Hidden Markov Model inference copy number change in array-CGH data

Abstract

Cancer development and progression typically features genomic instability frequently resulting in genomic changes involving DNA copy number gains or losses. Identifying the genomic location of these regional alterations provides important opportunities for the discovery of potential novel oncogenes and tumor suppressors. Recently, array based competitive genomic hybridization (array-CGH) has become available as a powerful approach for genome-wide detection of DNA copy number changes. Array-CGH assesses DNA copy number in tumor samples through competitive hybridization on microarrays containing probes for thousands of genes. The datasets generated are complex and require statistical methods to accurately define discrete and uniform copy number from the data and to identify transitions between genomic regions with altered copy number.
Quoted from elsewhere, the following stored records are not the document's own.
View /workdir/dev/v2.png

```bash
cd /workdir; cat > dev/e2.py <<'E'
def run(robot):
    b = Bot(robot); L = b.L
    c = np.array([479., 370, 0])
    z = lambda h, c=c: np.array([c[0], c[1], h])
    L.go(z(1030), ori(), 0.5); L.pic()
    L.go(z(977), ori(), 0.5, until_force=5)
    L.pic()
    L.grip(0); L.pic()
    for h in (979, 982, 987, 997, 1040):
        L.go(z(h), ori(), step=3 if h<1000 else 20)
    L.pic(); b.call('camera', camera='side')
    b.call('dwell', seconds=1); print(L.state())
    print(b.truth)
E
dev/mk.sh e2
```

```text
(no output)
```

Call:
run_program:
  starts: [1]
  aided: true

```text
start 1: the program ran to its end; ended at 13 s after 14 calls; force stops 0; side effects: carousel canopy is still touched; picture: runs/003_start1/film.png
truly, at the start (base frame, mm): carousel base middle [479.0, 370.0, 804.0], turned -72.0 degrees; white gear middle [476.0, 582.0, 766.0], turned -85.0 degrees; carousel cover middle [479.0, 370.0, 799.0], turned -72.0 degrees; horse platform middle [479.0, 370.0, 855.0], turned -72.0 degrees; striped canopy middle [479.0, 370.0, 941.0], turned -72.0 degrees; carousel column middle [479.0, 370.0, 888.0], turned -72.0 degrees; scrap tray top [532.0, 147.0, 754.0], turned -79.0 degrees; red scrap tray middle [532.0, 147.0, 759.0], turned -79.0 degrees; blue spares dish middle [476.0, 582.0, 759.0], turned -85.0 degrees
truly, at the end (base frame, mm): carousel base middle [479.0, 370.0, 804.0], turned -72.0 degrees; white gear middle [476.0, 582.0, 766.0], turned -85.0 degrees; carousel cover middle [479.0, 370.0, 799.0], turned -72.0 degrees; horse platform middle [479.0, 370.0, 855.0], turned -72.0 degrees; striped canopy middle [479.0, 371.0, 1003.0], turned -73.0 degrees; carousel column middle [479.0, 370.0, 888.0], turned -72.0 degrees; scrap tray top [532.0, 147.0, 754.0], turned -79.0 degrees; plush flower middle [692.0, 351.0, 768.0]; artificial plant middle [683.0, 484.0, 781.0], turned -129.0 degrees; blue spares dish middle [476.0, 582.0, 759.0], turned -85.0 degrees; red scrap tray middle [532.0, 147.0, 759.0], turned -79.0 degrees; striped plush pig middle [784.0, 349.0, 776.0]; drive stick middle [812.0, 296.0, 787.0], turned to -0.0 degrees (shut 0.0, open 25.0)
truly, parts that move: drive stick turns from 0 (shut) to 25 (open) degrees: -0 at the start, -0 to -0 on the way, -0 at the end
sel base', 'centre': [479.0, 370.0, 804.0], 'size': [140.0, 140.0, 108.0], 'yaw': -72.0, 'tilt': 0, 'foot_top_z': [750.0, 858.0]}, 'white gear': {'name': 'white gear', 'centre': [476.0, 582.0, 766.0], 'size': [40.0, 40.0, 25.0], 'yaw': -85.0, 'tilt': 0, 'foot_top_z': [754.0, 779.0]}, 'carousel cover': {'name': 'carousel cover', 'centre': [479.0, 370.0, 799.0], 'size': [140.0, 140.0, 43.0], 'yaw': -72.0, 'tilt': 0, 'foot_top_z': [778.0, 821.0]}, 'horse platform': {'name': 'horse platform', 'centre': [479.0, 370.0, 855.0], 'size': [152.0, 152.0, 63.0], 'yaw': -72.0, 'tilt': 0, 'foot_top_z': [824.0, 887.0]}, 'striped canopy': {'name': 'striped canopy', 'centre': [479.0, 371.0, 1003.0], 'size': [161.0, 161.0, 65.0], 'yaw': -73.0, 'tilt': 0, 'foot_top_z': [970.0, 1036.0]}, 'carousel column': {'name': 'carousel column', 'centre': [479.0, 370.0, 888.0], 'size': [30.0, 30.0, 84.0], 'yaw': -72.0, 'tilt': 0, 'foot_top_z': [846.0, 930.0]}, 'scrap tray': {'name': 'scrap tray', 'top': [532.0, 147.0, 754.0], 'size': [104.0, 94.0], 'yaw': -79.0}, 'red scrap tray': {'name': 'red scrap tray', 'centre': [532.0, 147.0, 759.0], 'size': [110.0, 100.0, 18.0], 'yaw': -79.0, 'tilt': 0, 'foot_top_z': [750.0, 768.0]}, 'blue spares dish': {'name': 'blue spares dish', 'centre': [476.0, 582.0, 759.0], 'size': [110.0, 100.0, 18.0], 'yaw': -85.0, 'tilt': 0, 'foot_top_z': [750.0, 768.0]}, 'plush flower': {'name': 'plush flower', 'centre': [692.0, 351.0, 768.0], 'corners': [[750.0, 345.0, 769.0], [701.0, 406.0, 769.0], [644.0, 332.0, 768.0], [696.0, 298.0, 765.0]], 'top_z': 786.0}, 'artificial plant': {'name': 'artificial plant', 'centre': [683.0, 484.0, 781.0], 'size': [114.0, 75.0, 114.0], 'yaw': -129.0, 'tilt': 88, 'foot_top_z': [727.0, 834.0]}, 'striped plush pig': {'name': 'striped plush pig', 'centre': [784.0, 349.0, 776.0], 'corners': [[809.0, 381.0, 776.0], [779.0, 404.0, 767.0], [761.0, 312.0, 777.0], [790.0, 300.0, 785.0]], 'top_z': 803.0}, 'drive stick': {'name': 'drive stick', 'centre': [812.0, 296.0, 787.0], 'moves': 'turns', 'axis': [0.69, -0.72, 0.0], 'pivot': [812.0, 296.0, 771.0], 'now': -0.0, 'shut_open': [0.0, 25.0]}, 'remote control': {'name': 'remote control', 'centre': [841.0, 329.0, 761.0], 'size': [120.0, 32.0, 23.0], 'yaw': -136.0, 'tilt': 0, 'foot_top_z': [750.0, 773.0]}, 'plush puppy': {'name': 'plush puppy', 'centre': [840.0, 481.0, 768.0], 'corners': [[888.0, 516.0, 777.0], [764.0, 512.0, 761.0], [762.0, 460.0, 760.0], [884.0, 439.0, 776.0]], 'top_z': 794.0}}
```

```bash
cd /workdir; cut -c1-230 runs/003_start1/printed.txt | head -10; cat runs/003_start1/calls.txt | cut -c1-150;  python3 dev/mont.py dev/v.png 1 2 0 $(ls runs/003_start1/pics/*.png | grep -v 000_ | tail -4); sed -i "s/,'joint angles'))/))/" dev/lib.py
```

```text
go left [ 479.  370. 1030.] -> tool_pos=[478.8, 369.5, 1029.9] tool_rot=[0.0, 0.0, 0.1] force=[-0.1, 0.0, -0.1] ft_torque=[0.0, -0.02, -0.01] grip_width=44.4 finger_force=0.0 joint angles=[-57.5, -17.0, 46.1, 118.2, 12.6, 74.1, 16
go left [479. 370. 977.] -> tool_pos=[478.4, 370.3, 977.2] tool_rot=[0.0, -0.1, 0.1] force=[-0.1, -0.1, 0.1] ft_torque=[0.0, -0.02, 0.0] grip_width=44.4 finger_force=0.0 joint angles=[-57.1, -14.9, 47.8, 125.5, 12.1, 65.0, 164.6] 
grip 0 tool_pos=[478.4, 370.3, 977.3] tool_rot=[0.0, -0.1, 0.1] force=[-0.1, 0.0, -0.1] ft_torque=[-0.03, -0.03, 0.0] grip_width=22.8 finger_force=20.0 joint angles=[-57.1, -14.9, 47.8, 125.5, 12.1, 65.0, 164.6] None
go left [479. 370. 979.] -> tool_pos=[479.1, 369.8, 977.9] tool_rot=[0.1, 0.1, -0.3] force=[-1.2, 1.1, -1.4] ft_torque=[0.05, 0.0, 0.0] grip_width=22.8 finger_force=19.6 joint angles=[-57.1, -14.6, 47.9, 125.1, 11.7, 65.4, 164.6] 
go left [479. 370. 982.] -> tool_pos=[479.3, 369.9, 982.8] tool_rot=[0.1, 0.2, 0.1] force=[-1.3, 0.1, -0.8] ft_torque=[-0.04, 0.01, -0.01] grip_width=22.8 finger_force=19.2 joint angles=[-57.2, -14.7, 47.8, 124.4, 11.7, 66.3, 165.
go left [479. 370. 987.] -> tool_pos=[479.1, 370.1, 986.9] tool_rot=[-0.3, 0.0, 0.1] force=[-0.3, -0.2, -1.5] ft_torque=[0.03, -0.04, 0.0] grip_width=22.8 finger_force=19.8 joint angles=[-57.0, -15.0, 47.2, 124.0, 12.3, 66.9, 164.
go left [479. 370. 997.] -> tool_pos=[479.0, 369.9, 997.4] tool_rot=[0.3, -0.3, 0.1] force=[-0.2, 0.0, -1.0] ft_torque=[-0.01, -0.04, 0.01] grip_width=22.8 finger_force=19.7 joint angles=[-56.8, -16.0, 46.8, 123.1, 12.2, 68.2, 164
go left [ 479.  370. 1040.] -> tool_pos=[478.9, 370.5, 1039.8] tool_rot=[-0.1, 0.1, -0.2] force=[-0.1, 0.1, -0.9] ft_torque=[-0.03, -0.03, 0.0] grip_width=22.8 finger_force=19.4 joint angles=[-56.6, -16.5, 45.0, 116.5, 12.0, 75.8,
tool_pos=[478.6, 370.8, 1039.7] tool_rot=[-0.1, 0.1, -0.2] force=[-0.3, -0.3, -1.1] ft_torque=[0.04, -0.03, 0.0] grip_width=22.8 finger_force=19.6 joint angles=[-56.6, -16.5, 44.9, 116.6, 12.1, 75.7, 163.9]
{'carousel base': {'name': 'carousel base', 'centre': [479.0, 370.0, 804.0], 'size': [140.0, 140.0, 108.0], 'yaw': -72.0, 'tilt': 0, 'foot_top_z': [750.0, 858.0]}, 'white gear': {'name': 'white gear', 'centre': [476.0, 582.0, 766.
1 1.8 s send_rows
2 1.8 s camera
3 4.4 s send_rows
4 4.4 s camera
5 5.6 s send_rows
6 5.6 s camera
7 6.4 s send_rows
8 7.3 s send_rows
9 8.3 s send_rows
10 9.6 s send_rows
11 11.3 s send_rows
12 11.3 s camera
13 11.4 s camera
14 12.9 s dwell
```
Several approaches based on different statistical frameworks have been developed. However, a fundamental informatic issue in array-CGH analysis remains unsolved by these methods. In particular, sample-specific data compression, a result of tumor cells being commonly admixed with normal cells in many tumor types, must be accounted for in each sample analyzed. Additionally, in order to accurately assess deviations from normal copy number, the copy number readout must be shifted to faithfully represent the baseline copy number in each tumor sample. Failure to appropriately address these issues reduces the accuracy of the data in hard-threshold based high-level analysis.

(cont.) By using the natural framework Hidden Markov Models (HMM) to model the distribution of array-CGH signals, a method infer the absolute copy number and identify change points has been developed to address the above problems. This method has been validated on independent dataset and its utility in inference on array-CGH data is demonstrated here.